— Вот. Обвинитель была не права. У неё домыслы!

4. Глава 3. Ториевый реактор

Мишель Марсо

— Какой восхитительный напиток! Всю жизнь мечтал попробовать настоящий шэйтарри! — распинался Дин, нахваливая алкоголь в откровенно сомнительном заведении.

Бар «Ториевый реактор» выглядел и внутри, и снаружи так себе и походил, скорее, на требующие ремонта казармы на полуаграрной планетке, но он оказался ближайшим питейным заведением к тому ресторану, где я забронировал нам с Сисиль столик и потерпел самое грандиозное в жизни фиаско.

— Сам поражён, что шэйтарри здесь настоящий, — ответил и отхлебнул прямо из горла.

Огненная жидкость лавой обожгла язык, нёбо и гортань, а после себя оставила тонкий привкус дикой вишни. Мне отчаянно хотелось напиться до такой степени, чтобы даже швархова хвалёная цваргская регенерация дала сбой. Да пускай хоть печень откажет! Я хочу раз и навсегда забыть этот гнилой день… Позорище-то какое!

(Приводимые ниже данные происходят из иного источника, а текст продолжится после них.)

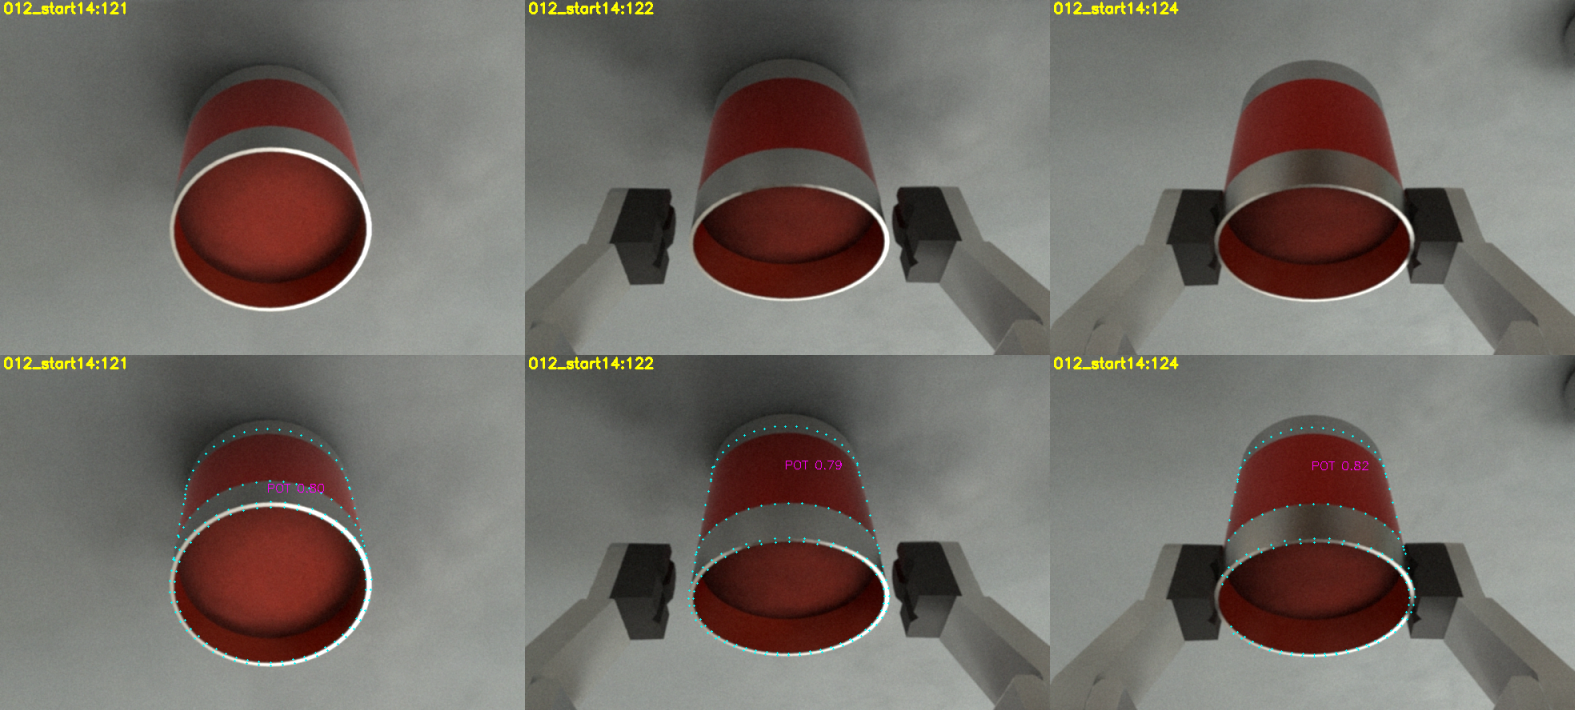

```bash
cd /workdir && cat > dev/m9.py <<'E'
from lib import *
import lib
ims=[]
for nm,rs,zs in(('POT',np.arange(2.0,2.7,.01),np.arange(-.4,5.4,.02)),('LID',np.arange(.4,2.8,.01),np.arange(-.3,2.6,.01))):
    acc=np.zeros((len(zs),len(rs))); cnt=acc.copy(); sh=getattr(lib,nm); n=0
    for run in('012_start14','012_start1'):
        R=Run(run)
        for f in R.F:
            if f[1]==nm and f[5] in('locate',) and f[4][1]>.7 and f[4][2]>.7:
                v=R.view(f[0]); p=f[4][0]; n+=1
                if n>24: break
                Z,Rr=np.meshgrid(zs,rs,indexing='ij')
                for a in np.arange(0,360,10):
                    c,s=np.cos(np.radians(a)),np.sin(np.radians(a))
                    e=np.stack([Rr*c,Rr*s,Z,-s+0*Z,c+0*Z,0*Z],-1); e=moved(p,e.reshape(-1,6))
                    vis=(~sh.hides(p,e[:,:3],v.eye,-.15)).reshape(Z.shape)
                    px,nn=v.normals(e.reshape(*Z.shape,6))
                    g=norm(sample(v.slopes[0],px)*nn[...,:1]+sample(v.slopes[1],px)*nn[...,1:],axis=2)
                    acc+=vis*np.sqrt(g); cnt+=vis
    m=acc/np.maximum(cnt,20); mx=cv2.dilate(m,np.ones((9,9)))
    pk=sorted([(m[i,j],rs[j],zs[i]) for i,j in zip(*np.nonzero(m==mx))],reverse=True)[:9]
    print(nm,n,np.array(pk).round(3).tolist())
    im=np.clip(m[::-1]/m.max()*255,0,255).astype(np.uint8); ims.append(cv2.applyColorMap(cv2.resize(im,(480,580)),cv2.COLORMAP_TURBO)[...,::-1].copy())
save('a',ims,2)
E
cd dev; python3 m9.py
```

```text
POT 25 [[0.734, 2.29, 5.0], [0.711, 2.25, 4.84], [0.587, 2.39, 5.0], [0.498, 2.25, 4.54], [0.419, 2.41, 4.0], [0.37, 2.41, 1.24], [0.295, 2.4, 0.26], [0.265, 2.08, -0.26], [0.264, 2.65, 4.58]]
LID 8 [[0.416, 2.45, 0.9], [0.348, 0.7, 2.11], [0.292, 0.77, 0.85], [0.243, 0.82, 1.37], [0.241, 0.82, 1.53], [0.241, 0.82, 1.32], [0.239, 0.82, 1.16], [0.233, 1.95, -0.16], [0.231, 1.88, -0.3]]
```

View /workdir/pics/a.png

Боль, густо смешанная со стыдом, расползалась в груди чёрной дырой и, словно зараза, медленно, но верно поражала всё больше органов. Лучше бы у цваргов был иммунитет не к спирту, а вот к этой дряни, от которой так больно дышать.

— Ты, наверное, счастлив безмерно?

Я затуманенным взглядом посмотрел на старину Дина. Резонаторы у него были совсем в зачаточном состоянии, так и не выросли даже к девяноста пяти годам. Ему отказали в анализах на подбор цваргини, когда стало ясно, что природа дала на нём сбой. «Отказ» — значилось в его документах, как, впрочем, и у всех, чьи гены по каким-то причинам не удовлетворяли Планетарную Лабораторию. Отсюда и унизительное, но прижившееся в обществе прозвище — «отказник», хотя, конечно, изначально этично было говорить «отверженный». Анкеты отверженных не показывали чистокровным цваргиням, которые искали себе мужей, их для планеты как будто вообще не существовало.

— Ага, счастлив, — соврал, ощущая, как голова начинает приятно кружиться, а во рту всё так же разливается насыщенный вкус кисловато-пряной вишни.

Говорят, шэйтарри для каждого гуманоида имеет свой собственный вкус — то, что ему нравится больше всего. Не знаю, правда ли, но к этой ягоде я всегда был неравнодушен.

— Слушай, сделай освещение чуть менее ярким.

— О-у, думаешь пригласить к нам какую-нибудь девочку? — отозвался Дин, но всё же поднялся с дивана и крутанул датчик света на минимум. — Если что, я уточнял: к барменше и официанткам приставать нельзя, но снять малышку на танцполе не воспрещается.

— Нет. Свет глаза режет. Никаких девочек.

— А-а-а, то есть ты, как Берри, уже нашёл свою красотку? — Приятель «понимающе» подмигнул. — Слухи не врут и всю эту реформу ты протащил ради цваргини? Расскажешь, кто эта счастливица?

Я посмотрел на приятеля и молча отхлебнул из горла. Да чтобы Дин хоть что-то понимал…

— Сисиль, я так долго ждал этого дня… Мы знакомы с детства. Я всегда считал тебя самой потрясающая девушкой, и теперь, когда я могу претендовать на твою руку и сердце, скажи, ты станешь моей женой?

Я распахнул бархатную коробочку с драгоценным кольцом и опустился на одно колено, как это принято на Цварге, но в ответ получил лишь растерянный взгляд, широко распахнутые изумрудные глаза и бесконечное изумление. Последнего было так много, что, даже не дотрагиваясь до Сисиль, я улавливал её состояние.

— Мишель, ты же меня разыгрываешь? — Она улыбнулась, но кольцо не взяла. Наоборот, спрятала руки за спину.

— Почему ты так решила? Ты много раз говорила, что если бы я был чистокровным, то мог бы стать твоим женихом.

Она молчала. Коленная чашечка, на которую я упирался всем весом, начала ныть. На нас оглядывались гуманоиды в зале, где-то на периферии нарастали шепотки и смешки.